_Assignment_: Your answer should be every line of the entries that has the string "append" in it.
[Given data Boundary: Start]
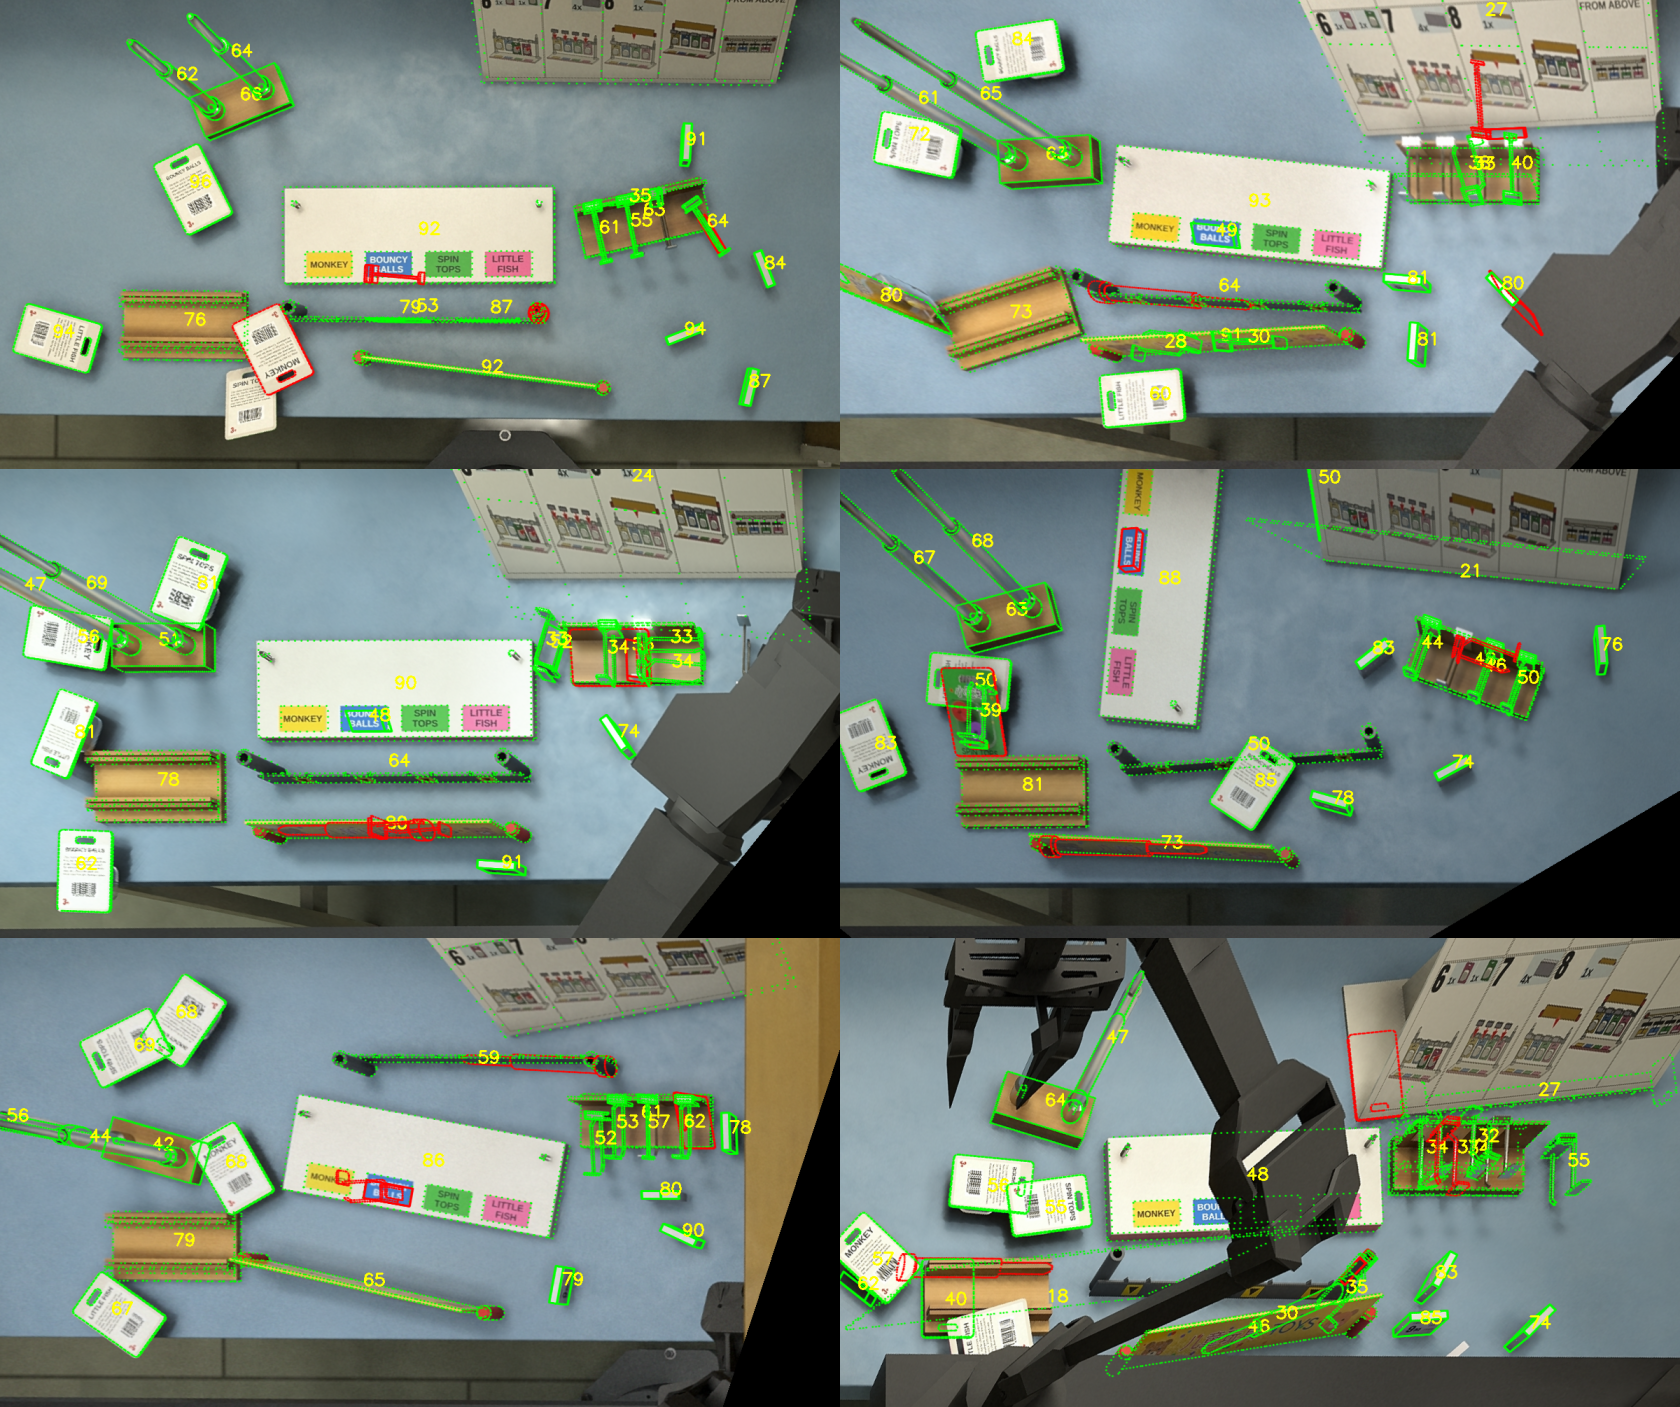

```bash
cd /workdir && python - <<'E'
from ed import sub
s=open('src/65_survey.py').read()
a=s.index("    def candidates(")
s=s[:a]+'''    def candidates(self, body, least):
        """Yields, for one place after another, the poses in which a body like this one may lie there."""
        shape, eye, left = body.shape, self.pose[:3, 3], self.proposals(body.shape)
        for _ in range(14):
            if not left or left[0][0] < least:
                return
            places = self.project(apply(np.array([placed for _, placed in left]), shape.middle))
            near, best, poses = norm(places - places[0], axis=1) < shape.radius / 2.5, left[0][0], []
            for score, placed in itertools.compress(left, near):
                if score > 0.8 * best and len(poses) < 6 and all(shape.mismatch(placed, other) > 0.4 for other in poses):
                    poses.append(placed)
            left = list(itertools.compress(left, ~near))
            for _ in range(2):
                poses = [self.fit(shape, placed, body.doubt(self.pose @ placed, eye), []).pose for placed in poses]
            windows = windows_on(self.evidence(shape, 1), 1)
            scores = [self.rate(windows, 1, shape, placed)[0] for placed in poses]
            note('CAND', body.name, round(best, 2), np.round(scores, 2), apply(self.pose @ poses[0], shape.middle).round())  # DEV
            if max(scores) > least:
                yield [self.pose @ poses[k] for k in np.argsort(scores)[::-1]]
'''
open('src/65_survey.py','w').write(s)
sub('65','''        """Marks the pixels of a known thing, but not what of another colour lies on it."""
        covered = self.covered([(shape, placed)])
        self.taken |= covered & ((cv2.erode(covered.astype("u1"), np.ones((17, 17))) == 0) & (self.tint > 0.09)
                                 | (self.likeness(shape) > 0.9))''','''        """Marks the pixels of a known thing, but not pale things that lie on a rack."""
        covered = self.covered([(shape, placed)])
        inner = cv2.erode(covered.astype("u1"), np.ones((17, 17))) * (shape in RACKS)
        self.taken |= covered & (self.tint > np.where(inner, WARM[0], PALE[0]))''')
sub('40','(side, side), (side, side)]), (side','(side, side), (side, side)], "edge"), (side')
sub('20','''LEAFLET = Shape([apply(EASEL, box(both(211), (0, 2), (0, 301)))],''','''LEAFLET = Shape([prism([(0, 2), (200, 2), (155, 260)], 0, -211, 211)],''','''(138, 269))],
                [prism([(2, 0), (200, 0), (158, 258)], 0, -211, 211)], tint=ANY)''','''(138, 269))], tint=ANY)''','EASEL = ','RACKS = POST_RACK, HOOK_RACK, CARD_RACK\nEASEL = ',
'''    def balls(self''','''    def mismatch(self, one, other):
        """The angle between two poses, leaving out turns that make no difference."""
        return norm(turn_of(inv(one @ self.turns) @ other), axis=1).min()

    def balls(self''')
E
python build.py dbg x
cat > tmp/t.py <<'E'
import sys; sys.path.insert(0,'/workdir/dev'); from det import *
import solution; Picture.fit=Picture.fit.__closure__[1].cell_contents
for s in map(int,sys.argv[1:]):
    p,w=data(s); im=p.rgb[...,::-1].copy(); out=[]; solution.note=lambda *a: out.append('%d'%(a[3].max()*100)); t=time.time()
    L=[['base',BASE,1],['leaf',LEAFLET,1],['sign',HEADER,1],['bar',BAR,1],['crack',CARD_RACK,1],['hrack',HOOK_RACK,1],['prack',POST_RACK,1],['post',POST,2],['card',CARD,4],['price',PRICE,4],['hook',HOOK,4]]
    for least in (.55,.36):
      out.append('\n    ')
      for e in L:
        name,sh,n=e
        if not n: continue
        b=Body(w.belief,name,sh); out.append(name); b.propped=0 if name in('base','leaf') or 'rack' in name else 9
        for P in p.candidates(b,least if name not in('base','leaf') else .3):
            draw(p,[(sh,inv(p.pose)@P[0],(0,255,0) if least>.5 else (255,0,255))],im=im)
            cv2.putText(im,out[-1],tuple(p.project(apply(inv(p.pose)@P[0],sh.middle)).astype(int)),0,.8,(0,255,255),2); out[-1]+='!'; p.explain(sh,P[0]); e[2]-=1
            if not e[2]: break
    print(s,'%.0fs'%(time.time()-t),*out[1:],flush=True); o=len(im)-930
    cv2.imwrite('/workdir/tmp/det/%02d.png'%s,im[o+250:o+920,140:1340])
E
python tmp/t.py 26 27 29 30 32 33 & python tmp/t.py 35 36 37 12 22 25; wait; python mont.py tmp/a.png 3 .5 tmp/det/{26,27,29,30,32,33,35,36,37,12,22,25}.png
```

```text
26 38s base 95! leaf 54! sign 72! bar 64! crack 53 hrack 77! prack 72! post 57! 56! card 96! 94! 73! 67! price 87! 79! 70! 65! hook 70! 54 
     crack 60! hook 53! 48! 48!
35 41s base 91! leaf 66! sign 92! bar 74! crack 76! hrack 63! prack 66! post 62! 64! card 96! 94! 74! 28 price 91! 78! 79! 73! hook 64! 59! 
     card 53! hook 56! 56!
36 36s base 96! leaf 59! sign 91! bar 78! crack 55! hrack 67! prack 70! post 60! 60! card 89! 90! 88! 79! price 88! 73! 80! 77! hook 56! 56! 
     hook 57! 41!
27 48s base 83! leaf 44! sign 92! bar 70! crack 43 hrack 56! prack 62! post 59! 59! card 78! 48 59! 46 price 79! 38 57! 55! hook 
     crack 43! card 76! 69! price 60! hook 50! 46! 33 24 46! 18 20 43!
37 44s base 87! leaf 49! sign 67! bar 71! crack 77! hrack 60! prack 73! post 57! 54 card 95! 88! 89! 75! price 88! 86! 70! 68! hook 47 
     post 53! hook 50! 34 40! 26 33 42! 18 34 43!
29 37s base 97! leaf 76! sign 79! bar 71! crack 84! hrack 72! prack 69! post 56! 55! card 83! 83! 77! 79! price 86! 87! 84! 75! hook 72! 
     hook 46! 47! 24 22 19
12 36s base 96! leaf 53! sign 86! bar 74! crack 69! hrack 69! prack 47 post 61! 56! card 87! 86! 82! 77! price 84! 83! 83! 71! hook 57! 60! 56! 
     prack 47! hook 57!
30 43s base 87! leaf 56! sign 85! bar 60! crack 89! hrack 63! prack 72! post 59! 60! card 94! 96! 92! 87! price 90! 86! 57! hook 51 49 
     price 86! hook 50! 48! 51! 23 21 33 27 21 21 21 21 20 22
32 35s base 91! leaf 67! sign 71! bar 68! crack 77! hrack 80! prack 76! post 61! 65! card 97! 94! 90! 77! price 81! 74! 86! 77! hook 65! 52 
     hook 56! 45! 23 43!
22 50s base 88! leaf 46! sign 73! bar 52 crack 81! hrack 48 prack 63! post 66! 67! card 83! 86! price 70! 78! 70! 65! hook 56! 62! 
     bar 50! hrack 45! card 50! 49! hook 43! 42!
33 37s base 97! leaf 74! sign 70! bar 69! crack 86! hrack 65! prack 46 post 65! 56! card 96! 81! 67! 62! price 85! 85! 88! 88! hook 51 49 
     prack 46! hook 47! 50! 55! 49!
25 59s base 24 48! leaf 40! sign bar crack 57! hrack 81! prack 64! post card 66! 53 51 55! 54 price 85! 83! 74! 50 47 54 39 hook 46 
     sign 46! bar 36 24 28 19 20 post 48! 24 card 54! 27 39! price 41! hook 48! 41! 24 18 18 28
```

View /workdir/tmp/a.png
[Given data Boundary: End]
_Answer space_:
                    poses.append(placed)
    p,w=data(s); im=p.rgb[...,::-1].copy(); out=[]; solution.note=lambda *a: out.append('%d'%(a[3].max()*100)); t=time.time()
      out.append('\n    ')
        b=Body(w.belief,name,sh); out.append(name); b.propped=0 if name in('base','leaf') or 'rack' in name else 9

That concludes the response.